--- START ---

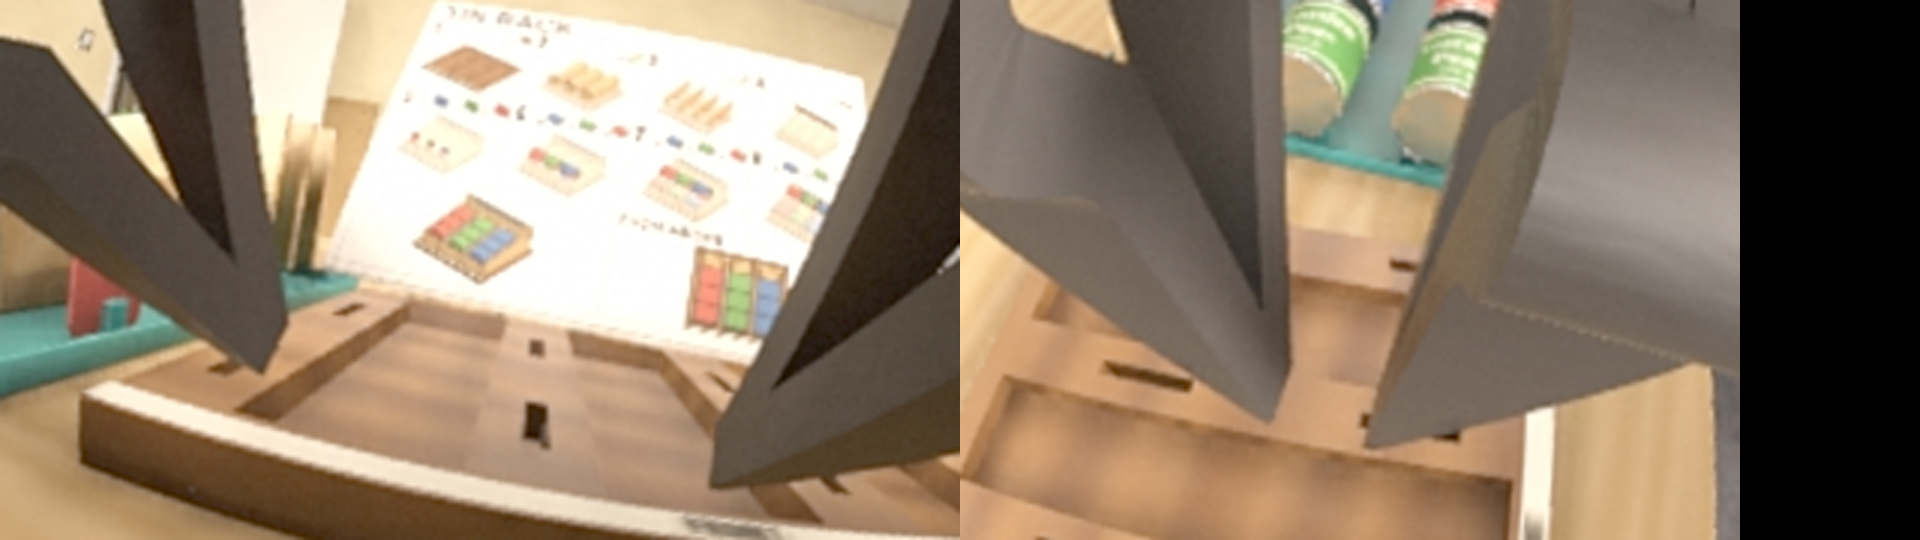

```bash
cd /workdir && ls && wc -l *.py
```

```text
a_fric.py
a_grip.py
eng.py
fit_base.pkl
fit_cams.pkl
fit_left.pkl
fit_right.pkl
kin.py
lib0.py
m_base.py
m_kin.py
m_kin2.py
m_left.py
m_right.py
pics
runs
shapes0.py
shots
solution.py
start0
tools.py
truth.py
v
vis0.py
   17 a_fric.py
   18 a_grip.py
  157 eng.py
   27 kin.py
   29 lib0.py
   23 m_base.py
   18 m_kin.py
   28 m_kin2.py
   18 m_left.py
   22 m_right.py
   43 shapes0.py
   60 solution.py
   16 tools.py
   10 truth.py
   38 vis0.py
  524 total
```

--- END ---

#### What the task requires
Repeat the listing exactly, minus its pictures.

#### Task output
```bash
cd /workdir && ls && wc -l *.py
```

```text
a_fric.py
a_grip.py
eng.py
fit_base.pkl
fit_cams.pkl
fit_left.pkl
fit_right.pkl
kin.py
lib0.py
m_base.py
m_kin.py
m_kin2.py
m_left.py
m_right.py
pics
runs
shapes0.py
shots
solution.py
start0
tools.py
truth.py
v
vis0.py
   17 a_fric.py
   18 a_grip.py
  157 eng.py
   27 kin.py
   29 lib0.py
   23 m_base.py
   18 m_kin.py
   28 m_kin2.py
   18 m_left.py
   22 m_right.py
   43 shapes0.py
   60 solution.py
   16 tools.py
   10 truth.py
   38 vis0.py
  524 total
```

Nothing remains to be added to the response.